JARDIN DAVID a écrit:Tout comme
Hasen n’est-ce pas ?
JD
Je suis, moi-même, n'ayant pas d'ascendance alsacienne, un rejeton de "Lièvre".
Pour les non-initiés, le terme péjoratif de
Hase, lièvre, désigne les Français de l'Intérieur (hors Alsace-Moselle), après la déroute française, en Alsace, tout début août 1870, suite aux combats du 4 août (Wissembourg) et 6 août (Froeschwiller-Woerth). "Grosso merdo", dès le 7 août, les troupes françaises, constituées, essentiellement, de régiments issus de garnisons métropolitaines et, ici, cas particulier, d'unités algériennes (qui, elles, s'étaient sacrifiées, le 6, pour protéger la retraite).
Le 7, les troupes françaises se repliaient au-delà du col de Saverne, pour se regrouper en Lorraine et rallier le Camps de Chalons-sur-Marne, tandis que quelques unités avaient rejoint, à l'est, la garnison de Strasbourg, qui sera rapidement assiégée, sans voir la queue d'une moindre colonne de secours, avant de devoir capituler.
Après, il s'était écoulé 48 ans - globalement favorables, sous le II. Reich allemand, jusqu'en 1914 - avant que l'Alsace ne soit réintégrée dans le giron de la République Française.
Il ne faut pas rêver, déjà, en 1870, çà ne "causait" français que parmi les édiles et la bourgeoisie "citadine" ou assimilée, sinon, la langue vernaculaire était le dialecte alémanique et l'allemand - pour l'écriture et la lecture - vu le contexte frontalier. Après 48 ans "d'annexion", çà ne s'était pas arrangé! Si vous jetez un coup d'oeil sur la presse et les écrivains, qui avaient entretenu la "revanche", durant toute cette période... ils étaient, tous, parisiens ou presque, y compris ceux se réclamant être alsaciens, qui n'avaient pas sali les semelles de leur pompes, lors des combats. Herkmann & Chatrian, célèbres chantres de la cause "nationaliste" locale, étaient, en fait, nés en Meurthe, du côté de Nancy, département qui, lui, n'avait jamais été "annexé"!

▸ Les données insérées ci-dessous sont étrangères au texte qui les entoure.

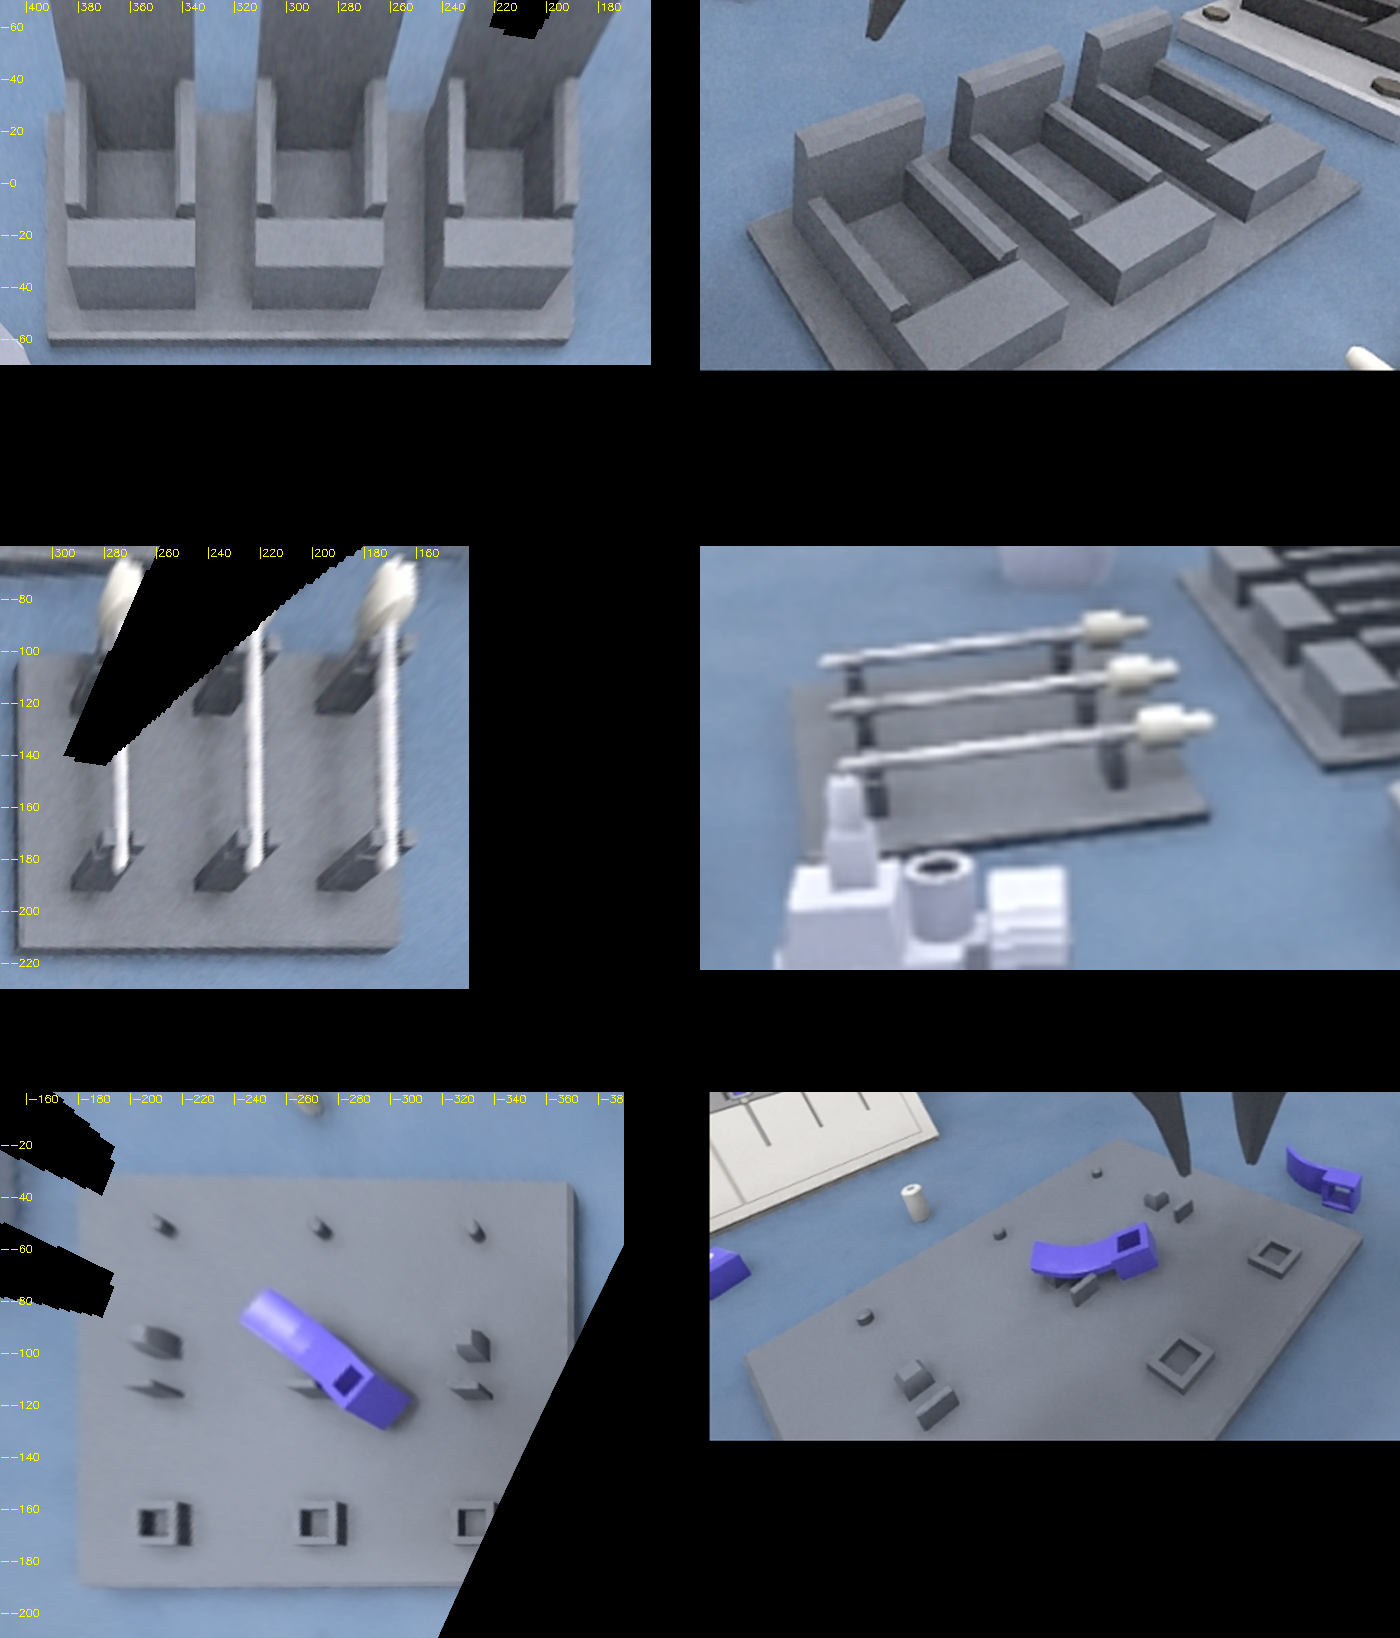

En gros, ici, en 1940, çà avait été du "kif-kif bourricot", sauf que çà n'avait duré que 4 ans et quelques mois, localement, mais le bilan humain avait été aussi lourd, voire plus qu'en 14-18! Il ne faut, dès lors, guère s'étonner de la "méfiance" qui avait perduré, à la louche, jusqu'aux années 1980, le long "baby-boom" de l'après-guerre ayant fait le reste.
Par exemple, l'usage de la langue française s'était progressivement mis en place, y compris dans les campagnes. Sauf que, de nos jours, dans mon patelin de 1500 âmes, les "anciens", même moins vieux que moi et les jeunes continuent de s'exprimer, d'abord, en dialecte! Hopla!
On nous rebat les oreilles avec la langue bretonne, remise à mode depuis 1968, et la basque - là, son usage est encore très courant à la campagne, même si dans le Pays Basque français, la langue française est utilisée en premier -, sauf que, ici, en zone rurale "profonde", on va vous causer d'abord, naturellement, en ... alsacien (Beurk, un dialecte!), chez le boulanger, le boucher, le café-PMU, etc.

... et çà ne s'est pas arrangé avec la fréquentation touristique de nos proches voisins allemands; car, dans le coin, on mange mieux que bien et çà fait peu que la gastronomie allemande (très chère) s'efforce de s'aligner! Dans les restos, les cartes et menus sont, systématiquement, tous, bilingues, alors que, dans certains, qui ont pignon sur rue, pour parvenir dénicher l'unique version en "brit", il y a vivement intérêt à en faire la demande à l'entrée!

Dans certains établissements, il y a même, une affichette qui le précise!